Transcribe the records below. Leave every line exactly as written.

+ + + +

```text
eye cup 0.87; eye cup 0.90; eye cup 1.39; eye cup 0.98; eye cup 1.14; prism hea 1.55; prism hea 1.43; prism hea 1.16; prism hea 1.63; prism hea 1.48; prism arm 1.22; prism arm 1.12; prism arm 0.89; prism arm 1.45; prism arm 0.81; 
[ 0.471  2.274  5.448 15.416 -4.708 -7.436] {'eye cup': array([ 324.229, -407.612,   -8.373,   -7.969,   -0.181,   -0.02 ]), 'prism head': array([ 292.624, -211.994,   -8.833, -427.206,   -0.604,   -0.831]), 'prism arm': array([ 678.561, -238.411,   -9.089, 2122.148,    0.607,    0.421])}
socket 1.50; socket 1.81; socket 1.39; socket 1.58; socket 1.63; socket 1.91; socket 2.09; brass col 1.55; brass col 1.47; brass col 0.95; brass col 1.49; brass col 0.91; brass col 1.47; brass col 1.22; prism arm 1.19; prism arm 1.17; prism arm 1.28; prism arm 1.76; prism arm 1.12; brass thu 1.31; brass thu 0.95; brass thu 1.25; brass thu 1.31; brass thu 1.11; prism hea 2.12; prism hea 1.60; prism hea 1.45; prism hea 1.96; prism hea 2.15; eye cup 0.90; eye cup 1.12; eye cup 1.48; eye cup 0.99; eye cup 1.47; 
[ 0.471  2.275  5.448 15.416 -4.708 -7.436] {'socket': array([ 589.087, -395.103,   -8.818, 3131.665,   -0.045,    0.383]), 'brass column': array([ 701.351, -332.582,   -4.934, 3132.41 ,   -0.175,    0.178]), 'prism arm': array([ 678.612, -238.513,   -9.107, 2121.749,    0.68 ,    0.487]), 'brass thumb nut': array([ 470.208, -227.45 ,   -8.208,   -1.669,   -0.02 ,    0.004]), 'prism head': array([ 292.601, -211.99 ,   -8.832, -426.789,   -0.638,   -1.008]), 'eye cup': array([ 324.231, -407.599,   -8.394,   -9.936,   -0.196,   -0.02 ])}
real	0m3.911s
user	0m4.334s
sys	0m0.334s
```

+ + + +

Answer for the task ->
```text
eye cup 0.87; eye cup 0.90; eye cup 1.39; eye cup 0.98; eye cup 1.14; prism hea 1.55; prism hea 1.43; prism hea 1.16; prism hea 1.63; prism hea 1.48; prism arm 1.22; prism arm 1.12; prism arm 0.89; prism arm 1.45; prism arm 0.81; 
[ 0.471  2.274  5.448 15.416 -4.708 -7.436] {'eye cup': array([ 324.229, -407.612,   -8.373,   -7.969,   -0.181,   -0.02 ]), 'prism head': array([ 292.624, -211.994,   -8.833, -427.206,   -0.604,   -0.831]), 'prism arm': array([ 678.561, -238.411,   -9.089, 2122.148,    0.607,    0.421])}
socket 1.50; socket 1.81; socket 1.39; socket 1.58; socket 1.63; socket 1.91; socket 2.09; brass col 1.55; brass col 1.47; brass col 0.95; brass col 1.49; brass col 0.91; brass col 1.47; brass col 1.22; prism arm 1.19; prism arm 1.17; prism arm 1.28; prism arm 1.76; prism arm 1.12; brass thu 1.31; brass thu 0.95; brass thu 1.25; brass thu 1.31; brass thu 1.11; prism hea 2.12; prism hea 1.60; prism hea 1.45; prism hea 1.96; prism hea 2.15; eye cup 0.90; eye cup 1.12; eye cup 1.48; eye cup 0.99; eye cup 1.47; 
[ 0.471  2.275  5.448 15.416 -4.708 -7.436] {'socket': array([ 589.087, -395.103,   -8.818, 3131.665,   -0.045,    0.383]), 'brass column': array([ 701.351, -332.582,   -4.934, 3132.41 ,   -0.175,    0.178]), 'prism arm': array([ 678.612, -238.513,   -9.107, 2121.749,    0.68 ,    0.487]), 'brass thumb nut': array([ 470.208, -227.45 ,   -8.208,   -1.669,   -0.02 ,    0.004]), 'prism head': array([ 292.601, -211.99 ,   -8.832, -426.789,   -0.638,   -1.008]), 'eye cup': array([ 324.231, -407.599,   -8.394,   -9.936,   -0.196,   -0.02 ])}
real	0m3.911s
user	0m4.334s
sys	0m0.334s
```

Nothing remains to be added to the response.